What Cybersecurity Threats Does the EU AI Act Require You to Defend Against?

Article 15 of the AI Act requires high-risk AI systems to “be resilient against attempts by unauthorised third parties to alter their use, outputs or performance by exploiting system vulnerabilities.” It names four specific threat categories:

  • Data poisoning
  • Model poisoning
  • Adversarial examples
  • Confidentiality attacks or model flaws

The Act doesn’t just say “defend against these.” Article 15 requires measures to “prevent, detect, respond to, resolve and control for” these attacks. That language maps to a full response cycle and therefore prevention alone isn’t enough. You need detection capability, response processes, and ongoing controls. Article 9 reinforces this by requiring a “continuous iterative process planned and run throughout the entire lifecycle,” with “regular systematic review and updating.”

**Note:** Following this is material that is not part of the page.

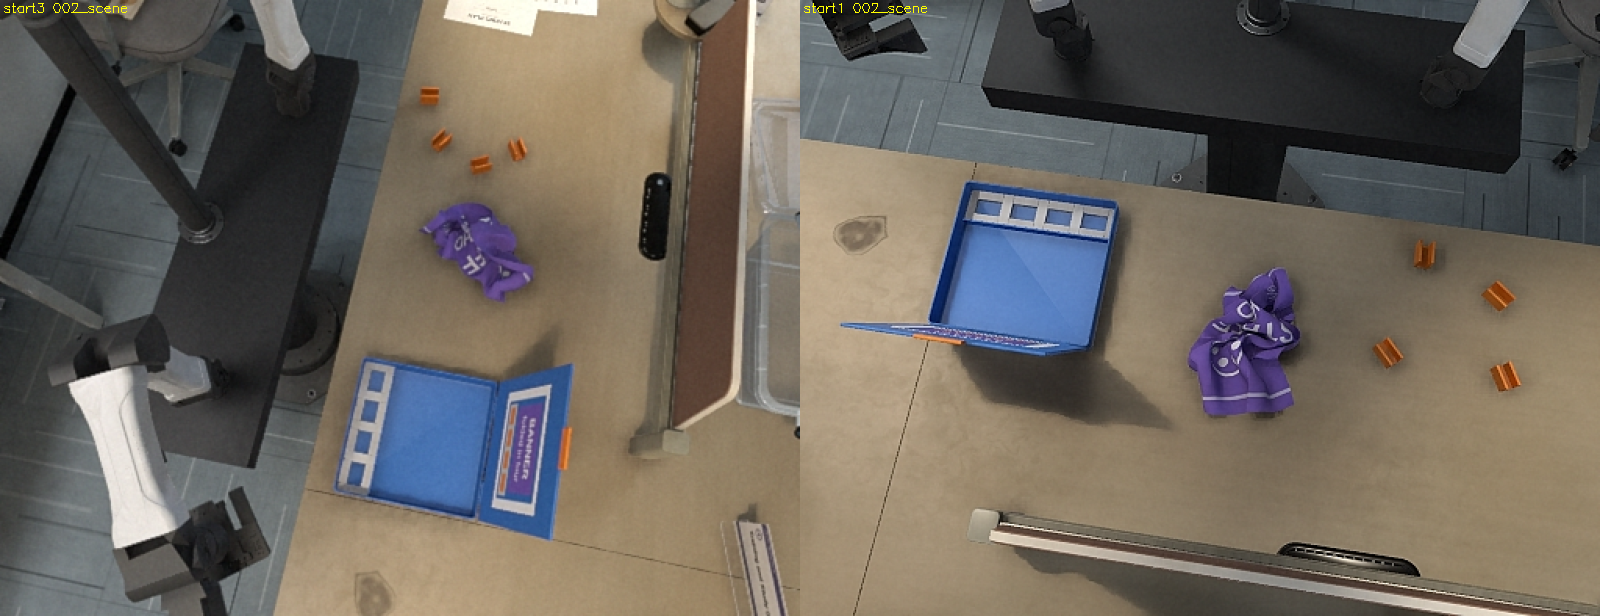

There are two important scoping points. First, Article 15(5) says technical solutions shall include these measures “where appropriate.” That qualifier means you defend against the threats relevant to your specific system, not all four categories equally for every deployment. A biometric identification system and an internal chatbot have different threat profiles.

Second, not every system in the Annex III high-risk categories is automatically high-risk. Article 6(3) provides a derogation, but it has a two-part test. The system must not pose a significant risk of harm to health, safety, or fundamental rights, including by not materially influencing the outcome of decision-making.

And it must meet one of four conditions: it performs a narrow procedural task, improves the result of a previously completed human activity, detects patterns without replacing human assessment, or performs a preparatory task. In practice, treat this as a two-part test where both parts must hold. There is one hard stop: the derogation never applies where the system performs profiling of natural persons. An Annex III system that profiles people is always high-risk. That carve-out matters for the obvious examples. An AI tool that ranks or scores job applicants is likely profiling, so it would not qualify even with a human reviewer in the loop. A tool that performs a purely preparatory task, such as extracting fields from submitted documents before a human assessment, might.

If this derogation applies, Article 6(4) requires the provider to document the assessment before the system goes to market. As a deployer, you should verify that your vendor has this documentation on file and can produce it on request from authorities.

Who Is Responsible for Cybersecurity When You Didn’t Build the Model?

Most enterprises don’t build AI models. They call APIs from OpenAI, Anthropic, or Google. They deploy Microsoft Copilot. They license SaaS products with AI embedded inside. The Act holds these organizations responsible for their AI deployments, but the models sit outside their perimeter.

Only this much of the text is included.